In the case of one-way data, we had one independent variable, called the individuals, and one or more dependent variables, called the variables. In the case of two-way data, we have two independent categories on which the variables are dependent.

The difference between one-way data and two-data is easiest to visualize by comparing a data table for each one.

**Two-way tables**

For example, let’s say that an artist started a business selling his paintings at the beginning of 2014. By the end of 2017, he’s been in business for four years, and his business has grown every year. If we add up the revenue earned all four years in January, all four years in February, all four years in March, etc., we could summarize his total earnings by month in a **one-way table**:

In this one-way table, we have the months down the left side. Those are the individuals (also called the independent variable). The revenue is the variable (also called the dependent variable). In this chart, the revenue the artist earned from selling his paintings only depends on one thing: the month. We can only ask questions like “How much has the artist earned in February?” or “How much has the artist earned in September?”

Let’s represent this as a bar graph.

This certainly gives us information about which months tend to be best for the artist. November and January seem to be best.

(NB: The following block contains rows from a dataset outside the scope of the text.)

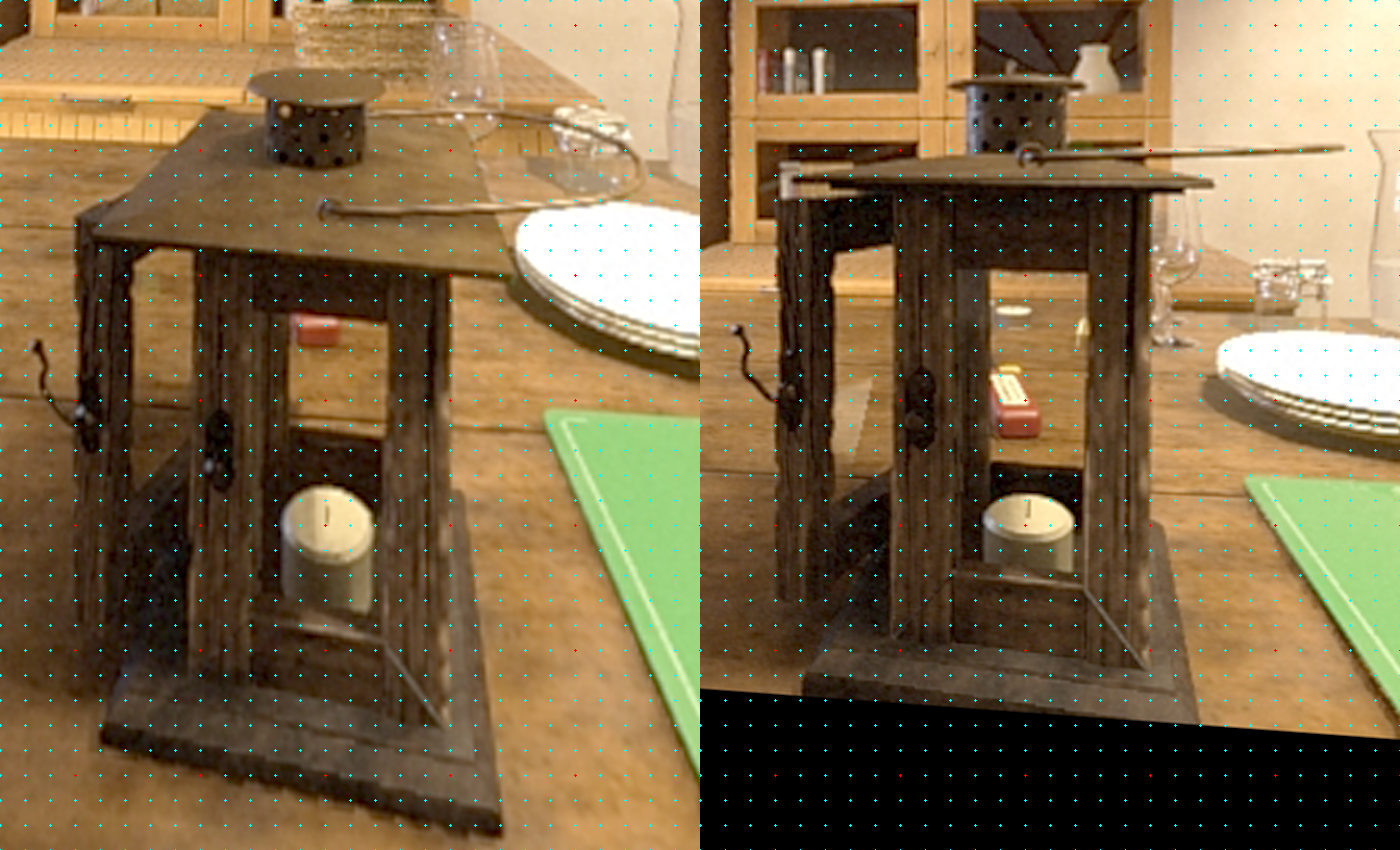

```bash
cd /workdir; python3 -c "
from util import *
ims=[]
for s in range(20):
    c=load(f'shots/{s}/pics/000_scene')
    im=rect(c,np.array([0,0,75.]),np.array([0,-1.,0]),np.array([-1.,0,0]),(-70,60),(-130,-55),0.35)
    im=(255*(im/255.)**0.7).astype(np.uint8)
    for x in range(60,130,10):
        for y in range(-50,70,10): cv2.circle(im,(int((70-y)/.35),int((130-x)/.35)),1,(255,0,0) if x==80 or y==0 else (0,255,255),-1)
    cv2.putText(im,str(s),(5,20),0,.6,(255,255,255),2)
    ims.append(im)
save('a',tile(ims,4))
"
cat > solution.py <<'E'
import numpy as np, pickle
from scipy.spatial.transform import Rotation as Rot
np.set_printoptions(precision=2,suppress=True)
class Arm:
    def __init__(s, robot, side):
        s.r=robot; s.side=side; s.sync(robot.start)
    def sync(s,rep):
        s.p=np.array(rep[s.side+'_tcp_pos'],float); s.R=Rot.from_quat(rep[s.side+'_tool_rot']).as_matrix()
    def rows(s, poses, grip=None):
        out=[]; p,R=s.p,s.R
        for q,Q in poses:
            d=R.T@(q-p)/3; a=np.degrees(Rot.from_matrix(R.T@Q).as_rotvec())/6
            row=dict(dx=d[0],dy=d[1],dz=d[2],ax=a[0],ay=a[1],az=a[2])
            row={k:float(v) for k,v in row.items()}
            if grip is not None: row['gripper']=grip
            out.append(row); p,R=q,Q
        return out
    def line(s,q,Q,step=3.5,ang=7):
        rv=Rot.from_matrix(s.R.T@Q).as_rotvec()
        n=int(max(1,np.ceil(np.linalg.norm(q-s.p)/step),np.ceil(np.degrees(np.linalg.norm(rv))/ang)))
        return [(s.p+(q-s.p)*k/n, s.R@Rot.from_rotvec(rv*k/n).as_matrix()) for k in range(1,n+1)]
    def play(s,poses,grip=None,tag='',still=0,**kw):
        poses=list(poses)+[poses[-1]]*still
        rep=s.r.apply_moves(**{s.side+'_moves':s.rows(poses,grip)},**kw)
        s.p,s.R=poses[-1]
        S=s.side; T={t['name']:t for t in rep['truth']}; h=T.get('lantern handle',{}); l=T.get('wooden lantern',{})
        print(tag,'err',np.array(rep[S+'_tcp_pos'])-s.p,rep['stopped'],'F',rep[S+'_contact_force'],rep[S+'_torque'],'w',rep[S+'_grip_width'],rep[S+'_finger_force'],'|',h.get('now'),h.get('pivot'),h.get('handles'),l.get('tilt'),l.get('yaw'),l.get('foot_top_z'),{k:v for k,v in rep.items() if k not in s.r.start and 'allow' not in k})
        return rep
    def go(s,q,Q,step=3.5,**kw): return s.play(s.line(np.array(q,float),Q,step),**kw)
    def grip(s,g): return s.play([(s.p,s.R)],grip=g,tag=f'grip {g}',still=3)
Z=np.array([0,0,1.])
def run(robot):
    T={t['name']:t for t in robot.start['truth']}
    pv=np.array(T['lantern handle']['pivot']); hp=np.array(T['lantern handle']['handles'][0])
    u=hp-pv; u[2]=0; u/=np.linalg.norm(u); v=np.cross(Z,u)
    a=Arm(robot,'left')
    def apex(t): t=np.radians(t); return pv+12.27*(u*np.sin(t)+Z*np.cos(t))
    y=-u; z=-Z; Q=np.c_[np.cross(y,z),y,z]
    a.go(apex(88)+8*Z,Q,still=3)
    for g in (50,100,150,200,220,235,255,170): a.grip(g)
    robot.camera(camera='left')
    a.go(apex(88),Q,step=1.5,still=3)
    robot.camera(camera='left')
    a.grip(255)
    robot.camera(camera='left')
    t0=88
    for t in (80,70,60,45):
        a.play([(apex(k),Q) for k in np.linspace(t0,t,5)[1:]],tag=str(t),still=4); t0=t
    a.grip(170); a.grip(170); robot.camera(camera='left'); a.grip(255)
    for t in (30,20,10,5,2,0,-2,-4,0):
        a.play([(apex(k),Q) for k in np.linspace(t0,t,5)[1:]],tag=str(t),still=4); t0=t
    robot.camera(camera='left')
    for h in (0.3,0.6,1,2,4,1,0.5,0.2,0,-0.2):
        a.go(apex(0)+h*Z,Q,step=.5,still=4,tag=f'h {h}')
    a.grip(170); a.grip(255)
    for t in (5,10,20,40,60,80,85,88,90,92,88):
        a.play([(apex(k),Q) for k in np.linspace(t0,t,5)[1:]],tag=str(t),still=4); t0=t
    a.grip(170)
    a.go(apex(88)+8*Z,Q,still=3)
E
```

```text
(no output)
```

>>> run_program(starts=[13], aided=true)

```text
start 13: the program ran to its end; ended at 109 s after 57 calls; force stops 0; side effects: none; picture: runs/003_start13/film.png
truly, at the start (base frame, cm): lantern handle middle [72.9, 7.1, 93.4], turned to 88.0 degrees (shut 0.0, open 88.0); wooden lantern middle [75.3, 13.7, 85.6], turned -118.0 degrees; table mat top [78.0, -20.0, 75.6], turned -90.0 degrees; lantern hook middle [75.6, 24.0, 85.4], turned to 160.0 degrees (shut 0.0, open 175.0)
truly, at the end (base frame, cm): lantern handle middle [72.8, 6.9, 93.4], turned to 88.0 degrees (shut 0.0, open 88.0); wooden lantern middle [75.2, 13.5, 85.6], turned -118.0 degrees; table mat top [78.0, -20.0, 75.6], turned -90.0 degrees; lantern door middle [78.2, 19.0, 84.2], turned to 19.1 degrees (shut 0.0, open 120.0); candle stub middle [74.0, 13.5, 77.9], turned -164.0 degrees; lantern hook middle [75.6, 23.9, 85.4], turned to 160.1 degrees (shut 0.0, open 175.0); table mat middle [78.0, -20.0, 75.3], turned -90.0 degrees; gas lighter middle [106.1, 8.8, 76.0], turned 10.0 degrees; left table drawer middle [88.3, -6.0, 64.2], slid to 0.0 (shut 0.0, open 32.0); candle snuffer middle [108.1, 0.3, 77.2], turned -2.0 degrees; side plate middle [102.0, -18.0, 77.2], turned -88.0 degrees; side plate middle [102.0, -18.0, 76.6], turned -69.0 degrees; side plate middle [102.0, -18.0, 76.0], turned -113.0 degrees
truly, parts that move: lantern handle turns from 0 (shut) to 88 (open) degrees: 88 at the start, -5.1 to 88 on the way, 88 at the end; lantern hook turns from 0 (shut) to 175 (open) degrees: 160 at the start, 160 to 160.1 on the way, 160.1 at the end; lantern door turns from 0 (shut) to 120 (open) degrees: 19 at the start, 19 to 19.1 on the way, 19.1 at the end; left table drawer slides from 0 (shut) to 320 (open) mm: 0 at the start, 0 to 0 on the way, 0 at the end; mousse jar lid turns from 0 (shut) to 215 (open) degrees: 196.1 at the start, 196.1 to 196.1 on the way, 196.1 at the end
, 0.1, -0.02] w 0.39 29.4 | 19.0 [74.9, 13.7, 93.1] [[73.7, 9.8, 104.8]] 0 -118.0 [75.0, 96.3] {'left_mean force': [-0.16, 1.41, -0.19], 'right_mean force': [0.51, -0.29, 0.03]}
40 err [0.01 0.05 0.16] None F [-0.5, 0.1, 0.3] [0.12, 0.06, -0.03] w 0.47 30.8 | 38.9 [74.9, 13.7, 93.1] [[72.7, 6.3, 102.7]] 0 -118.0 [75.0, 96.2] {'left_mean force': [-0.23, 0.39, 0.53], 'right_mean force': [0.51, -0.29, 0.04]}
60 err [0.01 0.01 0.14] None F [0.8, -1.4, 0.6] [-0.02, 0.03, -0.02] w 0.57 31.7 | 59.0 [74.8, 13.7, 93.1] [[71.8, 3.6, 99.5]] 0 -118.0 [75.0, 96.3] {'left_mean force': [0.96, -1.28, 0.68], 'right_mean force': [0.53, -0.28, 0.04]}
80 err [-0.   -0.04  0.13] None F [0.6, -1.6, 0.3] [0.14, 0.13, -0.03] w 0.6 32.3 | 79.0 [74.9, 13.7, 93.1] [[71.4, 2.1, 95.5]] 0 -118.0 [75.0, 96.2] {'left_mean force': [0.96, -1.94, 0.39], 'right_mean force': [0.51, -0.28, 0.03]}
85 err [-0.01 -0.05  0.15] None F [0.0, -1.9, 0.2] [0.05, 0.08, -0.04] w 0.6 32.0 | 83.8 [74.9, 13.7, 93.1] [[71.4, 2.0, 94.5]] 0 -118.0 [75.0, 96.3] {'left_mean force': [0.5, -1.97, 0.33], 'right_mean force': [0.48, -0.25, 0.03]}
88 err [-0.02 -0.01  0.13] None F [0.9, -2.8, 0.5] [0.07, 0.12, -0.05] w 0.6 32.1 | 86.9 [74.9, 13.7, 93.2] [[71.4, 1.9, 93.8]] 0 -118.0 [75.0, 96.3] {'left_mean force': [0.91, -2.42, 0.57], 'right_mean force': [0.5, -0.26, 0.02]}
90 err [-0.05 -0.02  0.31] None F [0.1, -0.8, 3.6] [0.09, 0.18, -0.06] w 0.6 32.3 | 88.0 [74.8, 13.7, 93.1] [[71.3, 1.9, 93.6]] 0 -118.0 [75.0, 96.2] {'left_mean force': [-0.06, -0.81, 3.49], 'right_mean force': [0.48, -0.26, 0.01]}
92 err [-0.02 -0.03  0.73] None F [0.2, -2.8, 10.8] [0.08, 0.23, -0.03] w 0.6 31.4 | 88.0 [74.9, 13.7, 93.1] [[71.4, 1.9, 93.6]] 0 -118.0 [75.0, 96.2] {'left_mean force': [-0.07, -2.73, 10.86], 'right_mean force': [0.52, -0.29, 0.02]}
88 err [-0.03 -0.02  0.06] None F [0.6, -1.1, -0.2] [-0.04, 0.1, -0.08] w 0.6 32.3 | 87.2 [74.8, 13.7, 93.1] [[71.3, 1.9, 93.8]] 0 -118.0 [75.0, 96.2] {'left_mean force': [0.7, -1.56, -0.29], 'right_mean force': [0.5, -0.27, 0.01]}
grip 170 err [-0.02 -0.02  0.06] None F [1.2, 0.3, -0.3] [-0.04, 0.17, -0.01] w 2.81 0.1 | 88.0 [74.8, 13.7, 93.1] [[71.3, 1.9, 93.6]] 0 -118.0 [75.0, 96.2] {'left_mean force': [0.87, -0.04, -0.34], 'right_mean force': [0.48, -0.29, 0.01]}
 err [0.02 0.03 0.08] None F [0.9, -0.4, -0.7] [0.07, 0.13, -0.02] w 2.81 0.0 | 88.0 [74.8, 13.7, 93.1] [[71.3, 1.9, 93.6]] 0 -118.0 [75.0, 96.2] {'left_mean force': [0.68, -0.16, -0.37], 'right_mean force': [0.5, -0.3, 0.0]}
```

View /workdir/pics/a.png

But since the data is summarized, adding the revenue for January for all four years into one figure, and for February, for March, for April, etc., this one-way data doesn’t give us any insight into how the artist’s business has grown over time.

So to get more visibility, we could instead break apart the revenue information and show each year separately in a **two-way table**:

Notice how the data is the two-way table is now dependent on two independent things, not just one. In the one-way table, if someone asked you how much revenue the artist earned, you’d reply “For which month?” But in the two-way table, if someone asked you how much revenue the artist earned, you’d reply “For which year and for which month?” In the two-way table, each value depends on two things: the month and the year. Whereas in the one-way table, each value depended on only on thing: the month.

We could graph the data in the two-way table in lots of different ways, but let’s do it as a line graph that starts in January, 2014 and ends in December, 2017.

By giving the artist’s revenue data in a two-way table, we get so much more insight into his business.

**Showing totals**

In two-way tables, we can also summarize the data by row and by column, plus give a total for the entire table in the lower right-hand corner.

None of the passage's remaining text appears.